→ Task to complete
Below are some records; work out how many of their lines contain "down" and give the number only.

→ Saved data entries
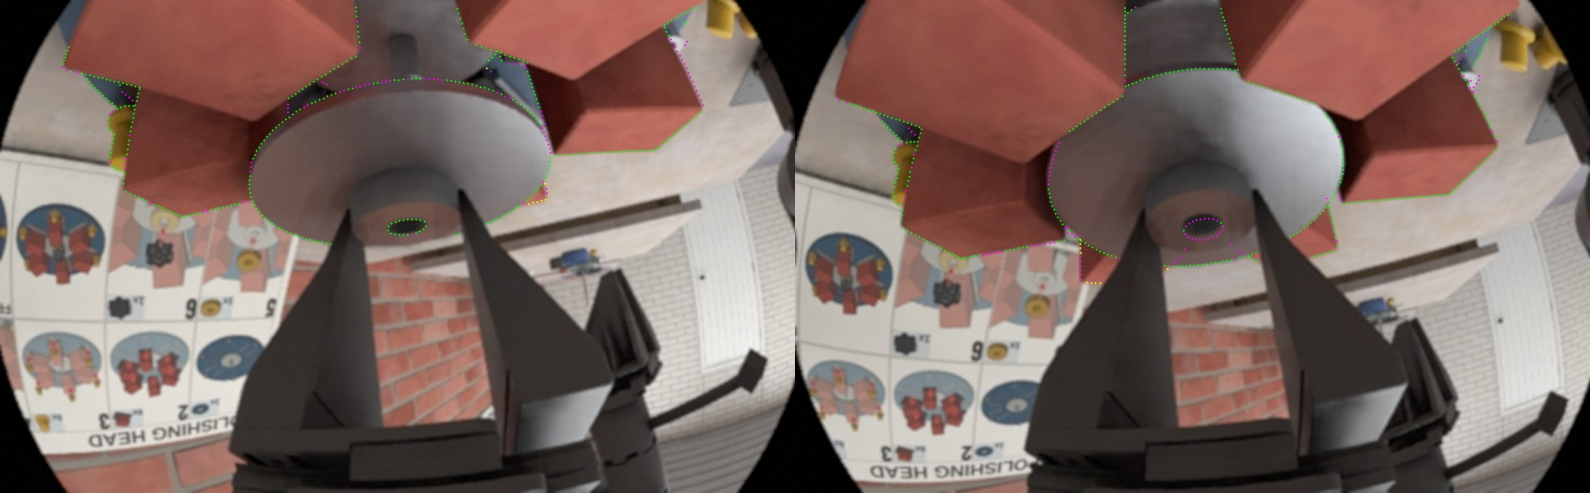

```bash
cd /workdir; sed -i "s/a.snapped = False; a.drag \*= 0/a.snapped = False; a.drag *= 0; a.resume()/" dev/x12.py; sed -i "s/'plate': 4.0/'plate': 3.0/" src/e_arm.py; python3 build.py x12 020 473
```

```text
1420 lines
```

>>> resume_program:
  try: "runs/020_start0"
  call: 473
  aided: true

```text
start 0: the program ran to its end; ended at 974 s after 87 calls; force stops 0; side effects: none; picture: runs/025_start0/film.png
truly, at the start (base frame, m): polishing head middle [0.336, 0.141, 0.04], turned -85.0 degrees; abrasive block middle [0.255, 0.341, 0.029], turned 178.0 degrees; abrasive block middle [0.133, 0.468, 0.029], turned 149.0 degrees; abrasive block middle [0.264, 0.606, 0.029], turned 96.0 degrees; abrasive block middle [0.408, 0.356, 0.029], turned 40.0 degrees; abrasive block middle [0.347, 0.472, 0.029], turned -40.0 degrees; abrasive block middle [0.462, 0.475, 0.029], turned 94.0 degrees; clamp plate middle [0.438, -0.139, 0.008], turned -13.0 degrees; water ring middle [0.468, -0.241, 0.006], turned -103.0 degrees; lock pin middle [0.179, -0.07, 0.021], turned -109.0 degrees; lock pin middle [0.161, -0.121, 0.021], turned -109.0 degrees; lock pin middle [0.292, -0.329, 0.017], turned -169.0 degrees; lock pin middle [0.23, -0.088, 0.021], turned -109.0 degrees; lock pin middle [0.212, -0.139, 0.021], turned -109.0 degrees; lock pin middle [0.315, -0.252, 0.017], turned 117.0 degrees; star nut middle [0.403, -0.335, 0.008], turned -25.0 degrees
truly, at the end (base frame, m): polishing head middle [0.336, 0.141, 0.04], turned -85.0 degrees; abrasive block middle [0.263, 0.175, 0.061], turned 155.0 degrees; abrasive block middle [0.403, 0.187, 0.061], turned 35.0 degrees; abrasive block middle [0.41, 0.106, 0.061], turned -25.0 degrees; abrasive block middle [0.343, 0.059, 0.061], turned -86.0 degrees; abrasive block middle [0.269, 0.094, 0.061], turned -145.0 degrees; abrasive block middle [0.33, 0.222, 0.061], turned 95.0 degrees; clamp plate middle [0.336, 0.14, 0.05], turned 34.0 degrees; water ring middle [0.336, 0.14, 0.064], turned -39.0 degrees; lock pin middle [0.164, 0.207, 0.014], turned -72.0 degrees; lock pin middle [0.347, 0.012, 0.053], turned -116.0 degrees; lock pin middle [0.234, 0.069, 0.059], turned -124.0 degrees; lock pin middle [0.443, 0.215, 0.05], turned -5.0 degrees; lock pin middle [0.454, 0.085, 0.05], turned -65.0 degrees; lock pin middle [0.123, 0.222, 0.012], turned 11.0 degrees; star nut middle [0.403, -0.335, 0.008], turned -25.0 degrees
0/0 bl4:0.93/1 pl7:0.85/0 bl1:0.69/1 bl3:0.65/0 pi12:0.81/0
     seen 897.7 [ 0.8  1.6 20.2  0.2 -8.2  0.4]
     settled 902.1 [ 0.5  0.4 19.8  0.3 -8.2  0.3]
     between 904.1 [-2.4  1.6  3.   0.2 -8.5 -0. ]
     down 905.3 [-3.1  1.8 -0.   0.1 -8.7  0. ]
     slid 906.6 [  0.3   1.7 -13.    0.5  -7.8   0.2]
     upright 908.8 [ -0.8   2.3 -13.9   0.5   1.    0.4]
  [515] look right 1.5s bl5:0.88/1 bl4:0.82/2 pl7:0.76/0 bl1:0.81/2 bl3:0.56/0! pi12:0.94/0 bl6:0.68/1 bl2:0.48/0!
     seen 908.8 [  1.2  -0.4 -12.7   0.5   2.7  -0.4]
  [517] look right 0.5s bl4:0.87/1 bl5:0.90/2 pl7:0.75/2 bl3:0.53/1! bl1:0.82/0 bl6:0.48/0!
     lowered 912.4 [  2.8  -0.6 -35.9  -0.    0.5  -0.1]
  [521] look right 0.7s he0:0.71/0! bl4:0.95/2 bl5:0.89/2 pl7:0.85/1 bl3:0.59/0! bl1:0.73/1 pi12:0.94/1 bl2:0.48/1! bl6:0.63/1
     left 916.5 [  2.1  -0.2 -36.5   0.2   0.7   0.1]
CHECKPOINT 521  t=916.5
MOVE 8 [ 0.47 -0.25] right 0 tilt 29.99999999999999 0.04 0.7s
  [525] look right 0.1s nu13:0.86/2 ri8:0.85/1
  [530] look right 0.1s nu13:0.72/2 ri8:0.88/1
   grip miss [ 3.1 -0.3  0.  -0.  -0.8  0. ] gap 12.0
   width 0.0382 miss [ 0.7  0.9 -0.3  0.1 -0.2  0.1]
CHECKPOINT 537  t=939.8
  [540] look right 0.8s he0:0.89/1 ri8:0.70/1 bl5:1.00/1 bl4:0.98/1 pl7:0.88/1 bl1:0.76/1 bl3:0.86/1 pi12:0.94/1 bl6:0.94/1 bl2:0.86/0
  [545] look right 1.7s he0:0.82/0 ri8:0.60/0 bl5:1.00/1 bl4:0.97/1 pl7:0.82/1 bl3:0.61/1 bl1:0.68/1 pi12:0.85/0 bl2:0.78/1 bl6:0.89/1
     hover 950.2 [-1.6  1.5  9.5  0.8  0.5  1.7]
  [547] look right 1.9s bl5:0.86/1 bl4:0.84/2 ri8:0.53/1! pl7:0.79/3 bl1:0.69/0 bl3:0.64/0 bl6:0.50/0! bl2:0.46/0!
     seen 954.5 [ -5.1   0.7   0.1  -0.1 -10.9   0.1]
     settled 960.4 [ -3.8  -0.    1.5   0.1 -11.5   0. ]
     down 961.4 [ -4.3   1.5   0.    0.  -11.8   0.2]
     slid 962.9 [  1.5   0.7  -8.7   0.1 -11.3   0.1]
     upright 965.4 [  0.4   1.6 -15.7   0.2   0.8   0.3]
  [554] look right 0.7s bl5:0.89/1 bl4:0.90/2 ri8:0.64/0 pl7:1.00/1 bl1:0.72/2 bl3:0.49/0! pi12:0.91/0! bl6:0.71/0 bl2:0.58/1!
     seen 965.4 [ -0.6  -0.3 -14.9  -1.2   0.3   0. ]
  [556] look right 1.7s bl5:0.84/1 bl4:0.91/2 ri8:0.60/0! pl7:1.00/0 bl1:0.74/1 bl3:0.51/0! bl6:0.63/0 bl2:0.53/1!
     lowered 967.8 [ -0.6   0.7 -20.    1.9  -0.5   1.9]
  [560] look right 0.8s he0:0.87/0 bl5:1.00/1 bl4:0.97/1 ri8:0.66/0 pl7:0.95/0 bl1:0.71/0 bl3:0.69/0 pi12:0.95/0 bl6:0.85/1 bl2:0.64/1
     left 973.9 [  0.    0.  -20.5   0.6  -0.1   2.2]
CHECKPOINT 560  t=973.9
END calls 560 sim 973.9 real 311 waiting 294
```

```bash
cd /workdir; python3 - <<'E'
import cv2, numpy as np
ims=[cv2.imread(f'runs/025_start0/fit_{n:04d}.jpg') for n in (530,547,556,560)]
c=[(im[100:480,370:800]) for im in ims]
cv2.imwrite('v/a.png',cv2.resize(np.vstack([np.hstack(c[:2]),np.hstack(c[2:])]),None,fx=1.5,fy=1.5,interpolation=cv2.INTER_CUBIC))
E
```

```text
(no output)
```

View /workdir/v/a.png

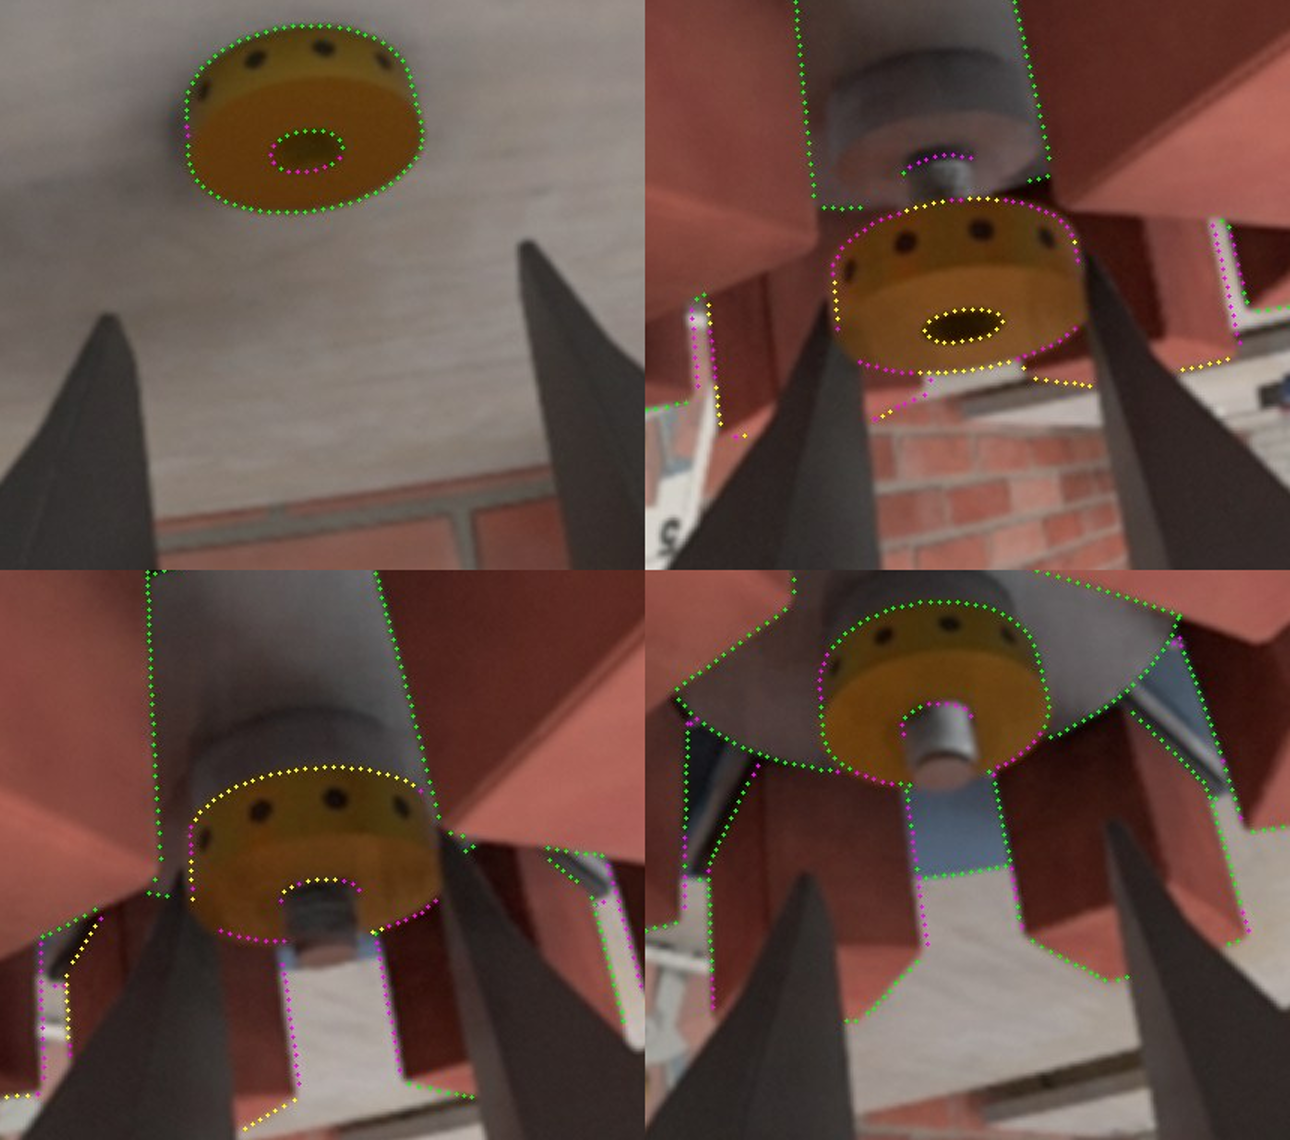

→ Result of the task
2